Each person must judge whether the overall professional challenge is worth the travel and the other personal tradeoffs—is the juice worth the squeeze? For the team leaders, we must find a way to weave in the most travel-liberating aspects of technology while preserving the person-to-person benefits of on-the-job learning, apprenticeship, and client service, which is the true craft of high-value consulting.

5. Can you tell us about your book and why you chose the topic of Joy as the key theme?

Why should any of us settle for anything less than joy at work? We are born happy, we go to first day of school happy, we graduate school and then go to our first jobs happy, but we then get to the workplace and our research shows that 50%+ of people do not experience joy at work, even though 90%+ expect that they should. This research was consistent across demographics, geographies, and even company size. What explains this?

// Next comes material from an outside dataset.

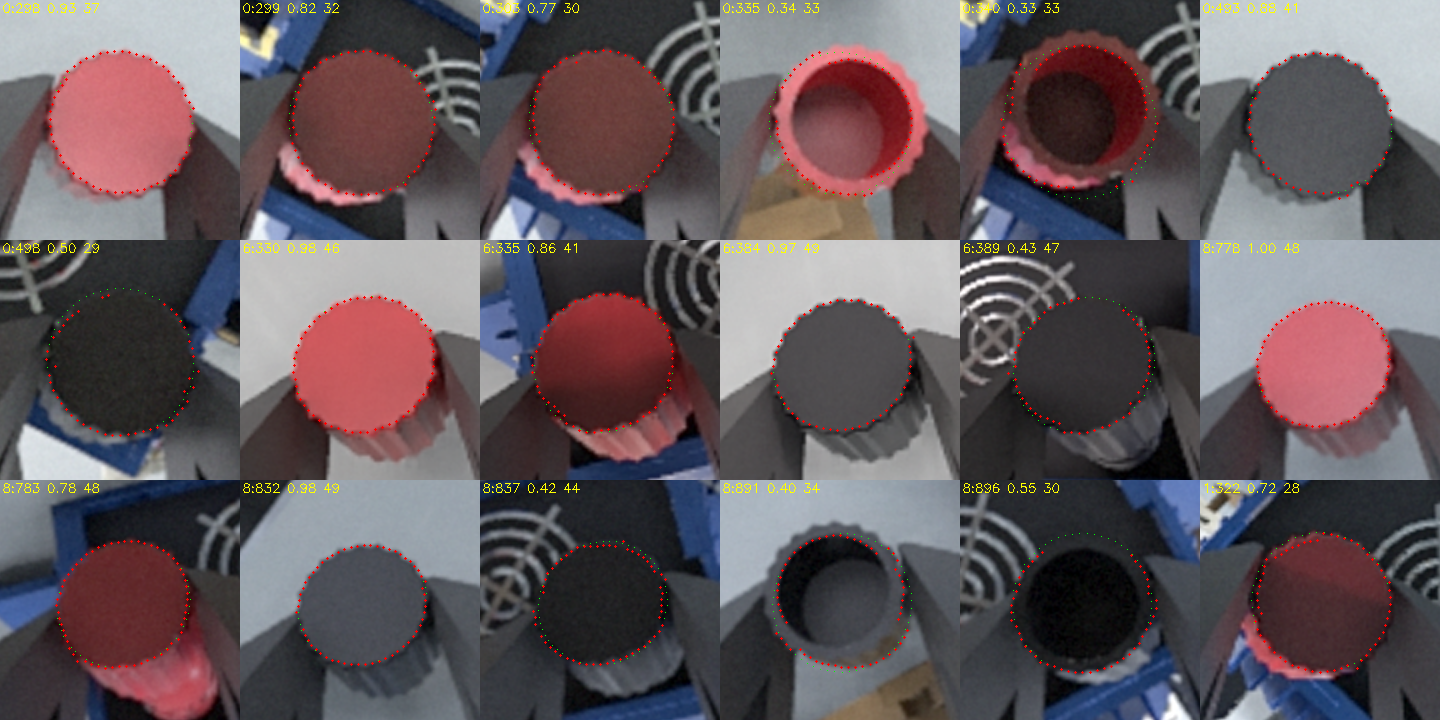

When I assumed my role as leader of a global services firm, I wanted to explore how to inspire my own teams and help CEOs lead theirs too. Culture should be intentional and aspirational; it should strive for joy. Leaders should too. My initial research in 2019 pre-COVID for my article in the Harvard Business Review and then four seasons of podcast interviews (with academics, clients, athletes, Broadway producers, sociologists, entrepreneurs, and investors) on the topic of Joy at Work explored this core issue: how to unlock people energy, the most renewable energy source out there. This research led me to write my recent book, Joy Works: Empowering Teams in the new Era of Work.

We need people energy to solve the problems of the world. People want purpose and praise. They want joy and justice. They want to be unleashed and inspired. Our research highlighted that organizations dramatically increase the likelihood of creating a workplace of joy if their leaders emphasize harmony, impact, and acknowledgement: people, purpose, and praise. Culture always wins.